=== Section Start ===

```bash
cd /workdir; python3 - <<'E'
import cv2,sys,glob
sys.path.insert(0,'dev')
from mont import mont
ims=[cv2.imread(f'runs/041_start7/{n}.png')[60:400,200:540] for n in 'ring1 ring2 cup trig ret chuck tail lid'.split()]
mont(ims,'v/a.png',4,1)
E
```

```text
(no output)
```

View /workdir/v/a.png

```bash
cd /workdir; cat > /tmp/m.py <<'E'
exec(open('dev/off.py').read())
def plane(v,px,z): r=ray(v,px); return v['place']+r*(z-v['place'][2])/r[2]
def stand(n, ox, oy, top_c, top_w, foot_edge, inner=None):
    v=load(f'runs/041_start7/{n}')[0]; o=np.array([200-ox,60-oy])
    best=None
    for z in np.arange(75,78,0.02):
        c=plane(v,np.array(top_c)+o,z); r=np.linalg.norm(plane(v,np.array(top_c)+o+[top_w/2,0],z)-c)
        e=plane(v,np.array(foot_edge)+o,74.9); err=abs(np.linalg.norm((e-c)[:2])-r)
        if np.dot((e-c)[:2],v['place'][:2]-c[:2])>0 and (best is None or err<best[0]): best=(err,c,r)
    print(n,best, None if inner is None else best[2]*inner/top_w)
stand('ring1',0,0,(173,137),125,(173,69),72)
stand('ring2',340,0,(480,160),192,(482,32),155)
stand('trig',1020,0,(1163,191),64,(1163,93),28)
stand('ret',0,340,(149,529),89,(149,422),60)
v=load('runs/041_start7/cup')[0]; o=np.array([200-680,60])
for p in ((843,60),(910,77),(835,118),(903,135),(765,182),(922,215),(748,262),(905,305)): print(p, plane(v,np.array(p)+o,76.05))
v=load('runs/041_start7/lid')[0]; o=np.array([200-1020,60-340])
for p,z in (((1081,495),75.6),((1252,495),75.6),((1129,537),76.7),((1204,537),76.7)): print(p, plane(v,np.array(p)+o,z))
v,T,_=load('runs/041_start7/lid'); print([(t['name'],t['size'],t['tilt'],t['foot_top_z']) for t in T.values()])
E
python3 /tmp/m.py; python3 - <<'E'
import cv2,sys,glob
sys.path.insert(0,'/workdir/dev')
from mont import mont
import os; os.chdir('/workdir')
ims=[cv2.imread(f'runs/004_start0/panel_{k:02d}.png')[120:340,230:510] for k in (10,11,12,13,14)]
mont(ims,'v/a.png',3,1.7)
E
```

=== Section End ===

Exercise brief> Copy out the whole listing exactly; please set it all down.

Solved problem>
```bash
cd /workdir; python3 - <<'E'
import cv2,sys,glob
sys.path.insert(0,'dev')
from mont import mont
ims=[cv2.imread(f'runs/041_start7/{n}.png')[60:400,200:540] for n in 'ring1 ring2 cup trig ret chuck tail lid'.split()]
mont(ims,'v/a.png',4,1)
E
```

```text
(no output)
```

View /workdir/v/a.png

```bash
cd /workdir; cat > /tmp/m.py <<'E'
exec(open('dev/off.py').read())
def plane(v,px,z): r=ray(v,px); return v['place']+r*(z-v['place'][2])/r[2]
def stand(n, ox, oy, top_c, top_w, foot_edge, inner=None):
    v=load(f'runs/041_start7/{n}')[0]; o=np.array([200-ox,60-oy])
    best=None
    for z in np.arange(75,78,0.02):
        c=plane(v,np.array(top_c)+o,z); r=np.linalg.norm(plane(v,np.array(top_c)+o+[top_w/2,0],z)-c)
        e=plane(v,np.array(foot_edge)+o,74.9); err=abs(np.linalg.norm((e-c)[:2])-r)
        if np.dot((e-c)[:2],v['place'][:2]-c[:2])>0 and (best is None or err<best[0]): best=(err,c,r)
    print(n,best, None if inner is None else best[2]*inner/top_w)
stand('ring1',0,0,(173,137),125,(173,69),72)
stand('ring2',340,0,(480,160),192,(482,32),155)
stand('trig',1020,0,(1163,191),64,(1163,93),28)
stand('ret',0,340,(149,529),89,(149,422),60)
v=load('runs/041_start7/cup')[0]; o=np.array([200-680,60])
for p in ((843,60),(910,77),(835,118),(903,135),(765,182),(922,215),(748,262),(905,305)): print(p, plane(v,np.array(p)+o,76.05))
v=load('runs/041_start7/lid')[0]; o=np.array([200-1020,60-340])
for p,z in (((1081,495),75.6),((1252,495),75.6),((1129,537),76.7),((1204,537),76.7)): print(p, plane(v,np.array(p)+o,z))
v,T,_=load('runs/041_start7/lid'); print([(t['name'],t['size'],t['tilt'],t['foot_top_z']) for t in T.values()])
E
python3 /tmp/m.py; python3 - <<'E'
import cv2,sys,glob
sys.path.insert(0,'/workdir/dev')
from mont import mont
import os; os.chdir('/workdir')
ims=[cv2.imread(f'runs/004_start0/panel_{k:02d}.png')[120:340,230:510] for k in (10,11,12,13,14)]
mont(ims,'v/a.png',3,1.7)
E
```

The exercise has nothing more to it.